As we know, the Prime Minister says that this underspend is because the NDIS is a demand based program and that there is just not the demand for the services. Well, that is complete and utter rubbish. It is completely ridiculous. It is not that there is less demand from Australians with disabilities; it's that they can't successfully navigate a system that has a whole lot of problems that bar them from accessing the services that they need. The demand is just not being met today, and there are far too many people who are having to go through hell and back to get access to the funds and services they need.

The NDIS is a great Labor initiative and we are proud of it, but it hasn't been implemented properly by this government. Let's take a look at the condition of the agency that is supposed to be administering the scheme. There is a real lack of representation and understanding of Australians with a lived experience of disability in the NDIA. A huge problem is the understaffing crisis, which is leading to longer wait times and less access to services because of the government's arbitrary and dangerous staffing cap. I do congratulate the disability activists and the Community and Public Sector Union for their advocacy in pushing the government to deal with this staffing cap and add 800 much-needed extra staff, but the NDIA remains chronically understaffed, and the government haven't removed the cap; they've just reset it. To top it all off, as we know, the NDIA was without a CEO for months, and it's seen an exodus of senior staff from its ranks. All of this is having a huge impact on the lives of the people who need assistance and services the most.

While the government continues to turn a blind eye to the problems that are plaguing the NDIS today and tries to pretend that everything's fine and there's just no demand for the services, we are constantly hearing about the issues faced by those trying to get access, and everyone in this place is hearing these problems. I know that my office and the offices of my colleagues receive a nearly constant stream of requests for help from our constituents in dealing with the problems of the NDIS, but, through a lack of leadership, people are falling through the cracks as the rollout of the NDIS continues, and this is what we're hearing time and time again from those on the ground: the participants, the carers, the providers and the state and territory governments.

The stories of people who are contacting our offices and the stories that are featured in the media are incredibly upsetting. Can you imagine being permanently disabled but having to come in every year and prove it? Can you imagine having to get multiple therapists to provide proof because someone decided that one therapist's proof wasn't quite enough? How would it make you feel to go through that every year, often getting a different NDIS plan depending on which NDIS planner you see?
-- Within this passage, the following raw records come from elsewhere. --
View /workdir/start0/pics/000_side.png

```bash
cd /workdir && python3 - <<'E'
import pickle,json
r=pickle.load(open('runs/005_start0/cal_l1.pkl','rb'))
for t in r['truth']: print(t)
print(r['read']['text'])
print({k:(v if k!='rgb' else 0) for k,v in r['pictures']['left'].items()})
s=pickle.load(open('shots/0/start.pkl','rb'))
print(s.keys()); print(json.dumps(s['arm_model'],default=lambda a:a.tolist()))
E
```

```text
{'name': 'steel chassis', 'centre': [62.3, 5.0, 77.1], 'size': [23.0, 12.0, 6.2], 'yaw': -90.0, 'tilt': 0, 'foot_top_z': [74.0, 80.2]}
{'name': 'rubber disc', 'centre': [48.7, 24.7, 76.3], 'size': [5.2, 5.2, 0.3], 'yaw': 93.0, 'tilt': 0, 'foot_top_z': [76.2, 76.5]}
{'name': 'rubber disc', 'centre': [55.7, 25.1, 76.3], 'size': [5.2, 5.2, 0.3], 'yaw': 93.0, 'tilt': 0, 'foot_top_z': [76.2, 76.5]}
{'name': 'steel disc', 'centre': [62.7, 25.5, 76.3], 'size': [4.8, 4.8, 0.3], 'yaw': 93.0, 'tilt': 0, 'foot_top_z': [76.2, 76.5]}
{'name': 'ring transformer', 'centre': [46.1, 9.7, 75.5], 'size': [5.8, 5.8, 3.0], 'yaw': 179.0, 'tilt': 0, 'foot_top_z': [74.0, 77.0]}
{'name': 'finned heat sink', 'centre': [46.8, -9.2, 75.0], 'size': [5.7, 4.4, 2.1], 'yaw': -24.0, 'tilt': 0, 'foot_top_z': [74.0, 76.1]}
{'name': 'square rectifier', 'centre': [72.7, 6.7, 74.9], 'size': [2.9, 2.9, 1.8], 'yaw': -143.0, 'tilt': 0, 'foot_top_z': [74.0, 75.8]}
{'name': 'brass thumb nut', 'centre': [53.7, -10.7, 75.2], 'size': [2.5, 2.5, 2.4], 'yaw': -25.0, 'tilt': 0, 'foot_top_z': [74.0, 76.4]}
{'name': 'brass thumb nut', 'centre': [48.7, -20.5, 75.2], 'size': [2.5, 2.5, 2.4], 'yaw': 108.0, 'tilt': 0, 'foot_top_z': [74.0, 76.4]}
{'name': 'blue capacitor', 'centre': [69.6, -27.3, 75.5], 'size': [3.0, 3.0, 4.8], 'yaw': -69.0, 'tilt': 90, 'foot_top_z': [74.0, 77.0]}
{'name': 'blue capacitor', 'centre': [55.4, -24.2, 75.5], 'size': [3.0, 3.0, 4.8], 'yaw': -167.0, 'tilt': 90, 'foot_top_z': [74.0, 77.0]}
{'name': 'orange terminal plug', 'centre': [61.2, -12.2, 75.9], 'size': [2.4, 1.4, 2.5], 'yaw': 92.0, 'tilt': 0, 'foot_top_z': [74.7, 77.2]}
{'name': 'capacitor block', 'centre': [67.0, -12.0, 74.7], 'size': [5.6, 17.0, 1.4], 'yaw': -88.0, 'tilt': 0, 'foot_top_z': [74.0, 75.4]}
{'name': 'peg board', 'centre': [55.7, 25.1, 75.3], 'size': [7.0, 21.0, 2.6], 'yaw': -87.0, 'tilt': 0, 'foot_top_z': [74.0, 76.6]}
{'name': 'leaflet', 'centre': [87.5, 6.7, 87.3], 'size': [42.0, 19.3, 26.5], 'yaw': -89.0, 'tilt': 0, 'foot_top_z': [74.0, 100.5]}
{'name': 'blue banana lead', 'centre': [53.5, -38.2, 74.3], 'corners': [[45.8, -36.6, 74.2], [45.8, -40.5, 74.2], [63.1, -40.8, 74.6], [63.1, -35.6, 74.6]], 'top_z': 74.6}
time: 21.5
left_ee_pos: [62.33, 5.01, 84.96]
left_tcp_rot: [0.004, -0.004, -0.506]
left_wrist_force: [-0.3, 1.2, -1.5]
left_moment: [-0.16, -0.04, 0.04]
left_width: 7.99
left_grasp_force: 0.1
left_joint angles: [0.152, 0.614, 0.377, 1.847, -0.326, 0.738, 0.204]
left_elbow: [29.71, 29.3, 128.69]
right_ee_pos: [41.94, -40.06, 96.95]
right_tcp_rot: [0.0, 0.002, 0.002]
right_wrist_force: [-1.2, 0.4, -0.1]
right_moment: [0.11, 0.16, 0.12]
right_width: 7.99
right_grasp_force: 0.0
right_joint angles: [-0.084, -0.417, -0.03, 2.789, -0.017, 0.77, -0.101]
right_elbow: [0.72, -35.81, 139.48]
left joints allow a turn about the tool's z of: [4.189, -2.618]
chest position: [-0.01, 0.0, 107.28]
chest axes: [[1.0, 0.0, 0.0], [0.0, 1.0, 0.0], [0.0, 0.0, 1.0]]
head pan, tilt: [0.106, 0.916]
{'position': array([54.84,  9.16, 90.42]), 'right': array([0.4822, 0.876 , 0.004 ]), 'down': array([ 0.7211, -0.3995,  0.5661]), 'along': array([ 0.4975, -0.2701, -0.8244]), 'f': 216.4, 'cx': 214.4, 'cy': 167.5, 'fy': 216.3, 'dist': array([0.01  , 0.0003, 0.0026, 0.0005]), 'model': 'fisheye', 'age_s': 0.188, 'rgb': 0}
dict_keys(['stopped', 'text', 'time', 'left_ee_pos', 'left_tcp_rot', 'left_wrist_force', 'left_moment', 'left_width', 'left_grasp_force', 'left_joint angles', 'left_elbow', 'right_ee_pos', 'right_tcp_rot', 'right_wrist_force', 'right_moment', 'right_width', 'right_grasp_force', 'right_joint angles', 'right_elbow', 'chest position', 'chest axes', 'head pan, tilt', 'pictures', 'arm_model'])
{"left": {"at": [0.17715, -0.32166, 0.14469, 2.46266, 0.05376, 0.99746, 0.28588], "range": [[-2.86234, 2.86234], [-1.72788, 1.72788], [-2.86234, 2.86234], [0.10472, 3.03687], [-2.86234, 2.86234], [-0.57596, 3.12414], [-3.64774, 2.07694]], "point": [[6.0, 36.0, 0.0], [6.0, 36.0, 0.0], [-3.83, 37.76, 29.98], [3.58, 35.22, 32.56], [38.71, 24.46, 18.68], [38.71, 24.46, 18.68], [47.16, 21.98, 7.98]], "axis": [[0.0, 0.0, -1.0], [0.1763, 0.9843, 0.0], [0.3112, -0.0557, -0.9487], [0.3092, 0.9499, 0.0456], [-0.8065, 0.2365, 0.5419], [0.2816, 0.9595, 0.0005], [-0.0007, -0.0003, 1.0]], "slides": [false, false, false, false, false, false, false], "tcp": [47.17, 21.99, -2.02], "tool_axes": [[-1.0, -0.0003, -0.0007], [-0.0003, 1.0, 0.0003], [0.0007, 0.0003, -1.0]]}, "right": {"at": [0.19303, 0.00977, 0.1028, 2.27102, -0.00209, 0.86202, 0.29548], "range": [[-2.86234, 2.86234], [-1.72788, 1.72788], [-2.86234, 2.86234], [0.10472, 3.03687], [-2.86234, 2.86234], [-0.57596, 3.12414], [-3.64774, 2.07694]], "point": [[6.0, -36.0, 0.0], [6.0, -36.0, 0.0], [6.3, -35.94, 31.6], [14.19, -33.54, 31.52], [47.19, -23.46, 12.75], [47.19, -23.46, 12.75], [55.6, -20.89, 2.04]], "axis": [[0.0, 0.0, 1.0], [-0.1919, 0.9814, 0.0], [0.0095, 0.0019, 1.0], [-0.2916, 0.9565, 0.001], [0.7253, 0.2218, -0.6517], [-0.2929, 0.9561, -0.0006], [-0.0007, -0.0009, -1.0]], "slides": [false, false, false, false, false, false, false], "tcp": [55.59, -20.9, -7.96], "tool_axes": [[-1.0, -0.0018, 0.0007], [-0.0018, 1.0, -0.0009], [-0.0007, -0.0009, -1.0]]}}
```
There is very little consistency in this scheme, and navigating the system is an absolute nightmare for participants. Families are often asked to provide reports, and then there's a delay, and then the planner they've been seeing at the agency changes, and the new planner wants new information. They want to see everything again, and they decide that you don't qualify. You are then forced to appeal.

What is really concerning is not only that the number of appeals is increasing but also that the number of families that have to engage a lawyer to help them navigate the system is increasing as well. You should not need to engage a lawyer to access the support that you need for your child with a disability or for yourself. You should not have to access a lawyer. And what about those NDIS participants who are trying to navigate the new arrangements for access to transport services?

Taxi allowances in the NDIS are so inadequate that people are using them up within weeks, when they are meant to last for a whole year. If you live in the bush, this transport is really the difference between being able to get out and, as Mr Morrison likes to say, have a go or being stuck at home quietly by yourself, isolated and unable to get out and participate in the broader community.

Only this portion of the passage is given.